Polizeigesetz (PolG) NRW
§ 3 Ermessen, Wahl der Mittel.
(1) Die Polizei trifft ihre Maßnahmen nach pflichtgemäßem Ermessen.[5]
(2) Kommen zur Abwehr einer Gefahr mehrere Mittel in Betracht, so genügt es, wenn eines davon bestimmt wird. Der betroffenen Person ist auf Antrag zu gestatten, ein anderes ebenso wirksames Mittel anzuwenden, sofern die Allgemeinheit dadurch nicht stärker beeinträchtigt wird.
Die Ausübung von Ermessensermächtigungen durch zuständige staatliche Stellen ist durchgängig an den rechtsstaatlichen Verhältnismäßigkeitsgrundsatz gebunden (verfassungsrechtliches – mitunter einfachgesetzlich untermauertes – Gebot, nur mit Blick auf die einschlägige allgemeine Aufgabe geeignete und – situationsbedingt – erforderliche Maßnahmen zu ergreifen; pflichtgemäßes Ermessen).
|8|PolG NRW
§ 2 Grundsatz der Verhältnismäßigkeit.
(1) Von mehreren möglichen und geeigneten Maßnahmen hat die Polizei diejenige zu treffen, die den einzelnen und die Allgemeinheit voraussichtlich am wenigsten beeinträchtigt.[6]
(2) Eine Maßnahme darf nicht zu einem Nachteil führen, der zu dem erstrebten Erfolg erkennbar außer Verhältnis steht.
(3) Eine Maßnahme ist nur solange zulässig, bis ihr Zweck erreicht ist oder sich zeigt, dass er nicht erreicht werden kann.
IV. Bürger-Staat-Verhältnis
Die Rechte des von staatlichen Entscheidungen betroffenen Bürgers zur Abwehr des Staates aus seinem privaten Rechtsbereich sind vornehmlich die Grundrechte in ihrer klassischen Funktion als negatorische Abwehrrechte (Inzidenter-Prüfung im Prozess vor den Verwaltungsgerichten; unabhängig davon: Verfassungsbeschwerde als subsidiärer Rechtsbehelf zum Bundes- oder Landesverfassungsgericht).
Auf der Ebene einfachen Gesetzesrechts wird diese negatorische Abwehrfunktion prozessual unterstützt durch die verwaltungsgerichtliche Anfechtungsklage gegenüber behördlichen Verwaltungsakten (§ 113 Abs. 1 VwGO). Für das umgekehrte Begehren gesetzlich begründeter positiver staatlicher Leistungen durch behördlichen Verwaltungsakt steht die Verpflichtungsklage zur Verfügung (§ 113 Abs. 5 VwGO).

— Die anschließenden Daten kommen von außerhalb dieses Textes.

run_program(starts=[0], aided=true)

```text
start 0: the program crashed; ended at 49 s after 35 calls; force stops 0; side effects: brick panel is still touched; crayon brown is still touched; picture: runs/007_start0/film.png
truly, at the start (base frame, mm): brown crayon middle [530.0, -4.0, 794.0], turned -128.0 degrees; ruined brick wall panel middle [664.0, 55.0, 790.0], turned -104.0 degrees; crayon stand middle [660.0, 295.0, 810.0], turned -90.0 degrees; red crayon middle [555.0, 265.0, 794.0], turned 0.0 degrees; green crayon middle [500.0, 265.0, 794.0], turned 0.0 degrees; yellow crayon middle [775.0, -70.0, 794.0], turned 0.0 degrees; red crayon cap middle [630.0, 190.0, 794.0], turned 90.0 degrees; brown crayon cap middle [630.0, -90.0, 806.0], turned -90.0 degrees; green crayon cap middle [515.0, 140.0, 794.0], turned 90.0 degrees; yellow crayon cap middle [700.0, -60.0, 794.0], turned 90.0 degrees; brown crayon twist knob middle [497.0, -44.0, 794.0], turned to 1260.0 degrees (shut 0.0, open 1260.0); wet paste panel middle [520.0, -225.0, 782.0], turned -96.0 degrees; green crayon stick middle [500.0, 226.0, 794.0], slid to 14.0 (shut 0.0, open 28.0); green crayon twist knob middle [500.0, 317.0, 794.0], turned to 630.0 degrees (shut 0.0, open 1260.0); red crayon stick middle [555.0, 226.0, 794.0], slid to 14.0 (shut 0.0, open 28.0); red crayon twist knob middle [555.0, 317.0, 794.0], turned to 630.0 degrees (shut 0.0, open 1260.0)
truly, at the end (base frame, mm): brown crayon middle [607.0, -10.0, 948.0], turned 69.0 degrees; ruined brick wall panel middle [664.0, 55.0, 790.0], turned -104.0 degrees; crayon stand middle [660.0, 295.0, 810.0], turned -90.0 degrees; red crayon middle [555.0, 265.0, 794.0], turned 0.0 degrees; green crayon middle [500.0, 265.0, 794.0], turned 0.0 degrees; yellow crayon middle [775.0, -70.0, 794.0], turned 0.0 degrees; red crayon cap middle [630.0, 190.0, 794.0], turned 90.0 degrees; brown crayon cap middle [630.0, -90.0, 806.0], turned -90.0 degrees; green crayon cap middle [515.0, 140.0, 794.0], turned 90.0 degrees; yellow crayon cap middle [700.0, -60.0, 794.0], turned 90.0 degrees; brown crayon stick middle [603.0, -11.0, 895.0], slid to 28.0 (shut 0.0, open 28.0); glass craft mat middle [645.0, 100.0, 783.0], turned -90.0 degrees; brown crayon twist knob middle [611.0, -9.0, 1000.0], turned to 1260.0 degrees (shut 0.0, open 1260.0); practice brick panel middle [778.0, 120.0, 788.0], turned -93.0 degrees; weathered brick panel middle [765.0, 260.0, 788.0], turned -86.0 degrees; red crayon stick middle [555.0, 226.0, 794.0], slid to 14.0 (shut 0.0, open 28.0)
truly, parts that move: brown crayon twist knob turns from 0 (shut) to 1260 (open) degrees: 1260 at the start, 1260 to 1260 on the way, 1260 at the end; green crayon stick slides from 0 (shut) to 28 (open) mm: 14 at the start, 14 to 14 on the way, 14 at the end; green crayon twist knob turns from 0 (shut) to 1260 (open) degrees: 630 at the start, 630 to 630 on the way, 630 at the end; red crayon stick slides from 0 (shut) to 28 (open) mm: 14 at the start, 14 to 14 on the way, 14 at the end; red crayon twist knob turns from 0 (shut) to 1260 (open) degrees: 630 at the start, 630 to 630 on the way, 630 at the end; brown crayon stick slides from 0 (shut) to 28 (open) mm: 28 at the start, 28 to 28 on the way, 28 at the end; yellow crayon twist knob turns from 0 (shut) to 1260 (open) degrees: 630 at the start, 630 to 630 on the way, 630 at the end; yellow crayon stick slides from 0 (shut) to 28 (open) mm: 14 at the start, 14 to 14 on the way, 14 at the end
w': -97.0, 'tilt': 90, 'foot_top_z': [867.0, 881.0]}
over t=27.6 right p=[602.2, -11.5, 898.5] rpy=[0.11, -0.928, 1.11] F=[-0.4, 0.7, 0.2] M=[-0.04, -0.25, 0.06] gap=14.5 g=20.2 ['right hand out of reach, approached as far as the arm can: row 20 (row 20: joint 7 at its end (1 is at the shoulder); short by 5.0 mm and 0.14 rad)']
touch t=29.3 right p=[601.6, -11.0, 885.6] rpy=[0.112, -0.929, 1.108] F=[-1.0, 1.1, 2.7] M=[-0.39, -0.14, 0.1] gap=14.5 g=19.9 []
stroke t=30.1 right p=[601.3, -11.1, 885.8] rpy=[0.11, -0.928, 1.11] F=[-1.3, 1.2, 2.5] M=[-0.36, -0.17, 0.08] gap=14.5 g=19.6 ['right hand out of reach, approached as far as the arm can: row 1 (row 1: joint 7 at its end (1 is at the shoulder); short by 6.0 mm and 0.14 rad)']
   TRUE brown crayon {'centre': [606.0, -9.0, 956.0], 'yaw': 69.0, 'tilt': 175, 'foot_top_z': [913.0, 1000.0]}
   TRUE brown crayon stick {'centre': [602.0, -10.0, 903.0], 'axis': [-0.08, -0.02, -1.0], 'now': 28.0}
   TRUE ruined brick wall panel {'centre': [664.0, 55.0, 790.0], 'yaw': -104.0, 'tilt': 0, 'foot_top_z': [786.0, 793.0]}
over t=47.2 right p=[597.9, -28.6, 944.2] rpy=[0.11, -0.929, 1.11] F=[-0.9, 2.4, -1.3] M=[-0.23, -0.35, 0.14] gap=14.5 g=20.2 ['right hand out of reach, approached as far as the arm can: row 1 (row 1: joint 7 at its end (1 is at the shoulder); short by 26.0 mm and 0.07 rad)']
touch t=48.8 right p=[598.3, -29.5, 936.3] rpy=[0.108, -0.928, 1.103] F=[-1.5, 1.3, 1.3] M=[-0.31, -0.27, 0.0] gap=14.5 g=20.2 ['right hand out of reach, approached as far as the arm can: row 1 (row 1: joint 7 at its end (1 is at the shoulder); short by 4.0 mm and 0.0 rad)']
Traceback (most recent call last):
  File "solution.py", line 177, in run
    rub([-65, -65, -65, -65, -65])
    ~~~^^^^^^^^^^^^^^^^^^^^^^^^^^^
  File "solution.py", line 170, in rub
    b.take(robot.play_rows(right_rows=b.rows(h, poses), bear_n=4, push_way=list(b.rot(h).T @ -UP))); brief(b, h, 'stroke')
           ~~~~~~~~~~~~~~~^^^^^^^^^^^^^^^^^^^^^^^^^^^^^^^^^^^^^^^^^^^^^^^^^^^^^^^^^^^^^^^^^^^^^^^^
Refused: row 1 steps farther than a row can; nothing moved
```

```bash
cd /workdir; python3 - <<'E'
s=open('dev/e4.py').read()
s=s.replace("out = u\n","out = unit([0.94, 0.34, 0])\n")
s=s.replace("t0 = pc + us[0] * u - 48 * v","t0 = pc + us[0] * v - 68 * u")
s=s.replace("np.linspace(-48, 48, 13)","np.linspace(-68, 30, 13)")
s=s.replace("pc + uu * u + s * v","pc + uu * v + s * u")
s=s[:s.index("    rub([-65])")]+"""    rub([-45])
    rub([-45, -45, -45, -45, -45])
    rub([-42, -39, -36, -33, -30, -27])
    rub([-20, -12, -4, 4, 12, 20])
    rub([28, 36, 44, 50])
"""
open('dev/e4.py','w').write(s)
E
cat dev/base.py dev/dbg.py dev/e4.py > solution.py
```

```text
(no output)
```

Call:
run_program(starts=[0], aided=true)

Verwaltungsgerichtsordnung (VwGO)
§ 42 Anfechtungs- und Verpflichtungsklage. (1) Durch Klage kann die Aufhebung eines Verwaltungsakts (Anfechtungsklage) sowie die Verurteilung zum Erlaß eines abgelehnten oder unterlassenen Verwaltungsakts (Verpflichtungsklage) begehrt werden.
§ 113 Urteilsinhalt. (1) Soweit der Verwaltungsakt rechtswidrig und der Kläger dadurch in seinen Rechten verletzt ist, hebt das Gericht den Verwaltungsakt und den etwaigen Widerspruchsbescheid auf.“ (Anfechtungsklage)
…
(5) Soweit die Ablehnung oder Unterlassung des Verwaltungsakts rechtswidrig und der Kläger dadurch in seinen Rechten verletzt ist, spricht das Gericht die Verpflichtung der Verwaltungsbehörde aus, die beantragte Amtshandlung vorzunehmen, wenn die Sache spruchreif ist.